Techniques for Dissecting the Johnston-Ogston Effect

The development of the fluorescence detection system (Aviv-FDS) for the AUC allows a single fluorescently labeled species to be quantitatively characterized against a highly concentrated and heterogeneous background. During our use of the FDS to characterize ELP, a novel drug delivery vector (see Lyons et al., Biophys J 104:2009–2021, 2013), in serum, we encountered the Johnston-Ogston (J-O) effect. The J-O effect is a classical anomaly in sedimentation velocity theory and practice describing the nonideal sedimentation properties of a component as a function of high concentrations of other components. We examined the J-O effect using recent advances in AUC hardware, the AU-FDS (AVIV Biomedical), and data analysis methods, DCDT+ and SEDANAL global direct boundary fitting. We empirically quantified the self- and cross-sedimentation nonideality properties of ELP and the two most ubiquitous serum proteins, albumin (∼35–40 mg/ml) and γ-globulins (∼10–15 mg/ml).

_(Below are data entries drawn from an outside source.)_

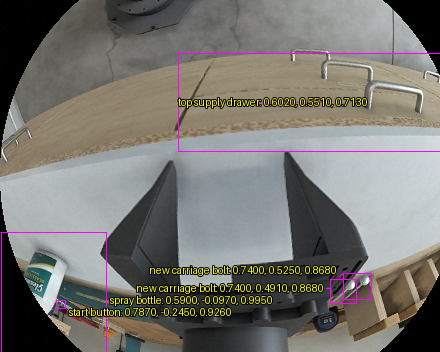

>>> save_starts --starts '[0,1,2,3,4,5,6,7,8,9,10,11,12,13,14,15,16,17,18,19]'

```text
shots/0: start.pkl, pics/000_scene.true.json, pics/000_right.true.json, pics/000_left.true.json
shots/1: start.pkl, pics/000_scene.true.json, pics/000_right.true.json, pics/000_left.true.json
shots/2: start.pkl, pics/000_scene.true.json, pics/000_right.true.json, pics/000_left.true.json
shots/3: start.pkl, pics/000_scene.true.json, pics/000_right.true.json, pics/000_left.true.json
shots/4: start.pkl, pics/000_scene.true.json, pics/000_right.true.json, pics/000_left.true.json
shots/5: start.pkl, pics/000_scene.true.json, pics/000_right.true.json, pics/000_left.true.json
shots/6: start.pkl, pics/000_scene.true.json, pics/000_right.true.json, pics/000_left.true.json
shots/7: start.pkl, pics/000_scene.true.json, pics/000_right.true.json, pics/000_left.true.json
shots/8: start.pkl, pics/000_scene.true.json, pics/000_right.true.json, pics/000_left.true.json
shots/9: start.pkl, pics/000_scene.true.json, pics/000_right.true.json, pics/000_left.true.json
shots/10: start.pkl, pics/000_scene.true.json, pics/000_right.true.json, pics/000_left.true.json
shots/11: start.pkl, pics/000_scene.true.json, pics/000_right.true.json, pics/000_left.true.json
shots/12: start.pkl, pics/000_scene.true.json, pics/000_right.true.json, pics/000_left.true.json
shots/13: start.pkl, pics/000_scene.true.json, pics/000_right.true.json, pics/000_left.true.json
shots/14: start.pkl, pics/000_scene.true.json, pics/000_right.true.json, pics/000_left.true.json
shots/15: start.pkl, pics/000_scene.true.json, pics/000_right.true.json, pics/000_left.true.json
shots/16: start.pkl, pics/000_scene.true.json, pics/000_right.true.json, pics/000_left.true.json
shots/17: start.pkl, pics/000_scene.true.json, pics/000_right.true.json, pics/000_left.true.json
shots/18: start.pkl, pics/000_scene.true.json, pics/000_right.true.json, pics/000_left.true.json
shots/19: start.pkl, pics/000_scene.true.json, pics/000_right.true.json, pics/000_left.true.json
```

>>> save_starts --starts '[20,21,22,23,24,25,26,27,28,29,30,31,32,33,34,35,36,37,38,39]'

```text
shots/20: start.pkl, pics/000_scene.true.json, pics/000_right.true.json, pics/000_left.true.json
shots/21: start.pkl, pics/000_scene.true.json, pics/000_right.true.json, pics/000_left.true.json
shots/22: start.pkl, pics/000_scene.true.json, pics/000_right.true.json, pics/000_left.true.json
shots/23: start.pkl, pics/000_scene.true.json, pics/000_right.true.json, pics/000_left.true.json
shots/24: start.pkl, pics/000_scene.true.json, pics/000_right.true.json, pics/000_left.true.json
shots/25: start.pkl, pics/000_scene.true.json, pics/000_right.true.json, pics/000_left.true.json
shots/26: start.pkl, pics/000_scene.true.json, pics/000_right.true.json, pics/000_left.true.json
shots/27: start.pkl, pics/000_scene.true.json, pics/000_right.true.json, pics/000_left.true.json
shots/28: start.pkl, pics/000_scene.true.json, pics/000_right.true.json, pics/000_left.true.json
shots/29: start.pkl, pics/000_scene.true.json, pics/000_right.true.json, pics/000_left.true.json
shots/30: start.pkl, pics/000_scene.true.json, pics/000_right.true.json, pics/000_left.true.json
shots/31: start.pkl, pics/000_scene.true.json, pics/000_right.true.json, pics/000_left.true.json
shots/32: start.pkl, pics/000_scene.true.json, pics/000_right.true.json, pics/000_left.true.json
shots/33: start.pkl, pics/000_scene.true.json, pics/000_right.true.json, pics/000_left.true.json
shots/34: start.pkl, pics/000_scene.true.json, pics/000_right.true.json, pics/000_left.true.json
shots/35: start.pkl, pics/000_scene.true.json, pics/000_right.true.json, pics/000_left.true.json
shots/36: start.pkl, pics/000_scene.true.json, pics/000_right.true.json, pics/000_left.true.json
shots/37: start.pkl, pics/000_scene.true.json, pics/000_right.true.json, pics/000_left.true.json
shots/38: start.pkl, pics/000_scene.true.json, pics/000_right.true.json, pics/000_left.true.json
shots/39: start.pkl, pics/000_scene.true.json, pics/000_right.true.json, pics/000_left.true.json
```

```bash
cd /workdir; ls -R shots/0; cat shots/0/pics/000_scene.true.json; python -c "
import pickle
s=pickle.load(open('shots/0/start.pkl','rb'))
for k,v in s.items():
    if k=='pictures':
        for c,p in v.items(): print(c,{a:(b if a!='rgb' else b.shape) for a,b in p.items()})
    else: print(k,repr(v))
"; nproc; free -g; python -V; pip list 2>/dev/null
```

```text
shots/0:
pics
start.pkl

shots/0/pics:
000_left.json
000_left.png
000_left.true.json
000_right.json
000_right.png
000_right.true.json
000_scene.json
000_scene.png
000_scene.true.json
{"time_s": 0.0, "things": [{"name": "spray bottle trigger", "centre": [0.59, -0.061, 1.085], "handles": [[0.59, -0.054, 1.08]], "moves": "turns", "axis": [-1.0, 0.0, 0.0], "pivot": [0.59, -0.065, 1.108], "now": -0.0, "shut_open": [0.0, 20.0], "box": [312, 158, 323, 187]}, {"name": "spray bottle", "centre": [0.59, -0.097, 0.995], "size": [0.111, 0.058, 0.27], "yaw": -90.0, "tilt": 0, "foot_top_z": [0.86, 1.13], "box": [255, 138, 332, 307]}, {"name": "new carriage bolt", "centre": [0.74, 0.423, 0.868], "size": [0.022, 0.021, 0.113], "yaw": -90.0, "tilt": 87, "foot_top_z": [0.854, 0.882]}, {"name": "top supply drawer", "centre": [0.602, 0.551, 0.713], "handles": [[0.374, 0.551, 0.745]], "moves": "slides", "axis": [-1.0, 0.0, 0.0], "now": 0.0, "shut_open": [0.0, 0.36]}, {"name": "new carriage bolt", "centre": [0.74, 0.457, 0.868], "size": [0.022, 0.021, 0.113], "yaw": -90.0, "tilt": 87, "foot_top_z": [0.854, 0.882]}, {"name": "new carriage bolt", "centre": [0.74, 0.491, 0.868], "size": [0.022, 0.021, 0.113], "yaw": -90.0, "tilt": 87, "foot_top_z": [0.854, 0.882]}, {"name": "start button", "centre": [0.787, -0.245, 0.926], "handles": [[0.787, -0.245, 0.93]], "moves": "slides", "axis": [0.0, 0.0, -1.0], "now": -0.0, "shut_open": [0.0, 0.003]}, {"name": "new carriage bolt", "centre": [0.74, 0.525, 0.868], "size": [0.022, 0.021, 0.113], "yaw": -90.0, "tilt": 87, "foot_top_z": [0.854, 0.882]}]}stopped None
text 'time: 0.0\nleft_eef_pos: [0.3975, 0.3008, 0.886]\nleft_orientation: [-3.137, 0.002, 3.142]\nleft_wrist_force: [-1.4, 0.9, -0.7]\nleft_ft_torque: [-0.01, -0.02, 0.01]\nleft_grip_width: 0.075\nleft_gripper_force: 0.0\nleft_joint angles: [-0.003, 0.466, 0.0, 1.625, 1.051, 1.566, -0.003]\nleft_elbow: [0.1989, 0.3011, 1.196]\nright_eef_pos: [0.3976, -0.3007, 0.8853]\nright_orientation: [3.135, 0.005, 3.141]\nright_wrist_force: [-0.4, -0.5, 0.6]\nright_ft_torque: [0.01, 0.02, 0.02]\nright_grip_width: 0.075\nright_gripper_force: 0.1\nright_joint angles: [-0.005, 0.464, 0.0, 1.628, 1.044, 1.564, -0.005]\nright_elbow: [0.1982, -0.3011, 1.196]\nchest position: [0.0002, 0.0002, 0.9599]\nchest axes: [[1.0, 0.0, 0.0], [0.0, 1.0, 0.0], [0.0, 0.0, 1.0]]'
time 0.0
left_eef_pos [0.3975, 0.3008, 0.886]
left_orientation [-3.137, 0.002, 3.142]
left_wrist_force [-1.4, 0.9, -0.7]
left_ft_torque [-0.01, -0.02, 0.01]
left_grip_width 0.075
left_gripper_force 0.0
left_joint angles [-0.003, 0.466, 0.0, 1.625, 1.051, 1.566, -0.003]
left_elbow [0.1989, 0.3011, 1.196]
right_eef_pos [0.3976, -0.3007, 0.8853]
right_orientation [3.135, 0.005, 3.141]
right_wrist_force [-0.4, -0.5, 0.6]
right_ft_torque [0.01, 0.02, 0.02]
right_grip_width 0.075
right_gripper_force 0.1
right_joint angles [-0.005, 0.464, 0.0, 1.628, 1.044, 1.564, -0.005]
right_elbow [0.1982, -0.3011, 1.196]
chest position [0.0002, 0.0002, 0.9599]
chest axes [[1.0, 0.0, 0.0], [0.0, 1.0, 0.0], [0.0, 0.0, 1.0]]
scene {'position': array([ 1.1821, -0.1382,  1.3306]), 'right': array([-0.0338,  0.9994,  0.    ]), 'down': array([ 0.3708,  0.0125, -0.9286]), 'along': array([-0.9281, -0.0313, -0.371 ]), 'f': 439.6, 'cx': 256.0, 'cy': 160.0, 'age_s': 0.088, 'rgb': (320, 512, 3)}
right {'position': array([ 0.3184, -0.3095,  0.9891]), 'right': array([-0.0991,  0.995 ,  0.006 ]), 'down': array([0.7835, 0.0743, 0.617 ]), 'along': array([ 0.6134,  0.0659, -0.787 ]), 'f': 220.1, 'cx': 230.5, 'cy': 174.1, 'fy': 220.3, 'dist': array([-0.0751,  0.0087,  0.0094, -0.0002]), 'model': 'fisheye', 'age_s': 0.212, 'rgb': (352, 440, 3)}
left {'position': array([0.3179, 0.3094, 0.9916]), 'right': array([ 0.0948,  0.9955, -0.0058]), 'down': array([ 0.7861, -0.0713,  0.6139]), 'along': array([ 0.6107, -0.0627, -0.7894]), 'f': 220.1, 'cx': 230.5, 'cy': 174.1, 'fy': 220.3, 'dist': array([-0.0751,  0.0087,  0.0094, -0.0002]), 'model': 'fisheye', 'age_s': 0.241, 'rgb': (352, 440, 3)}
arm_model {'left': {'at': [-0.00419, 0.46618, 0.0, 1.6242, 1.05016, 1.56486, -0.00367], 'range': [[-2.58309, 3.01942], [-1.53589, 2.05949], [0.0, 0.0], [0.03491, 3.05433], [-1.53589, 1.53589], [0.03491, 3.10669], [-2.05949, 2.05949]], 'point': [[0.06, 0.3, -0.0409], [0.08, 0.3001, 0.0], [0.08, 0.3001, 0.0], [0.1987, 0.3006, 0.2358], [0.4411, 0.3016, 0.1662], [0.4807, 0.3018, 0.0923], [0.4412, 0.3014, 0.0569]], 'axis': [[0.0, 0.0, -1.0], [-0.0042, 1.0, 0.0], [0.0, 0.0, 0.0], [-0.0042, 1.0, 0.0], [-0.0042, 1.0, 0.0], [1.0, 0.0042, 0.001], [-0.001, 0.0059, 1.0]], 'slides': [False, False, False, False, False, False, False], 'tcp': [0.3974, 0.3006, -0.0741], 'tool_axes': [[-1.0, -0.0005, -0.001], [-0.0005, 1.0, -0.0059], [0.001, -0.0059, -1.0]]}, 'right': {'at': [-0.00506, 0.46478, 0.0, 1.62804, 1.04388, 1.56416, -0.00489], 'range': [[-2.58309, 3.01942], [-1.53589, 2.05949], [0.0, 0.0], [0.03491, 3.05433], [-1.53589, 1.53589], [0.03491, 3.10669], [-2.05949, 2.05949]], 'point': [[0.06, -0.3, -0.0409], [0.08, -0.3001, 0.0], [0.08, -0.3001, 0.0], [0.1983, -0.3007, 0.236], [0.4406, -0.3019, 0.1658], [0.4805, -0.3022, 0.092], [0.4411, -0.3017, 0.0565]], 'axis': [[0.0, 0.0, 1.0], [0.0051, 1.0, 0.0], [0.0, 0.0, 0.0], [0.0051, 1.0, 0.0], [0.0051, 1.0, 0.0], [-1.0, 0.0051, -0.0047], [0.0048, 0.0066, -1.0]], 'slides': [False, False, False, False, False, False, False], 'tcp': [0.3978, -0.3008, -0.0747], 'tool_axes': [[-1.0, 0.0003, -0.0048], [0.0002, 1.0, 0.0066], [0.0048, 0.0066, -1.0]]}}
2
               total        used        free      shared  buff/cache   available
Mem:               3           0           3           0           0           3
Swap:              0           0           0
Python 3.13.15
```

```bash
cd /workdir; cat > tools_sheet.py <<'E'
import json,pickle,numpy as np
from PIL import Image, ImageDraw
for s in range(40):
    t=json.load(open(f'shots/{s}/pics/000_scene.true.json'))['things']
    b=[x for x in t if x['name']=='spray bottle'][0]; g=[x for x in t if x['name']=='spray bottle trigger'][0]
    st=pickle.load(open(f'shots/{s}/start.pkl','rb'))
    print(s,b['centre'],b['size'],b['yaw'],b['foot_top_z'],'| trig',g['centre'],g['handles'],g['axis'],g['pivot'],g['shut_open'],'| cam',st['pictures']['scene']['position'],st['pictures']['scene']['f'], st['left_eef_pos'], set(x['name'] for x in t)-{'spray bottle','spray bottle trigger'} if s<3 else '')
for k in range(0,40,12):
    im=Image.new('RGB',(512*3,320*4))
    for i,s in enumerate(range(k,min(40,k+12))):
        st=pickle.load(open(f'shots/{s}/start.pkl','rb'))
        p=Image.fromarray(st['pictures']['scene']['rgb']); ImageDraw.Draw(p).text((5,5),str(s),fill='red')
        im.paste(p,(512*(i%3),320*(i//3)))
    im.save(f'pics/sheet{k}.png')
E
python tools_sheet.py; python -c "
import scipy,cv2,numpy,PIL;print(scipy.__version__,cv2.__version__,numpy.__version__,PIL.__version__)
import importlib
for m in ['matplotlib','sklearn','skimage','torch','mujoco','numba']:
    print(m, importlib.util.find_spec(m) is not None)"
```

We have verified and measured the presence of cross-term hydrodynamic nonideality by running SV studies on a fluorescently labeled component (∼100 nM) in a titration experiment with high concentrations of unlabeled components. This has been accounted for through the introduction of a 3 × 3 nonideality matrix of Ks values into SEDANAL. ELP experiments with mixtures of albumin and γ-globulins were also performed in an attempt to recapitulate the J-O behavior of a serum solution. Clearly, other components or effects contribute to the serum J-O effect. Additional experiments with lipids, lipidated serum albumin, and PEG solutions are planned. These studies lay the groundwork for bringing quantitative hydrodynamic analyses into crowded environments and will allow measurement of hydrodynamic and equilibrium macromolecular properties in a physiological state.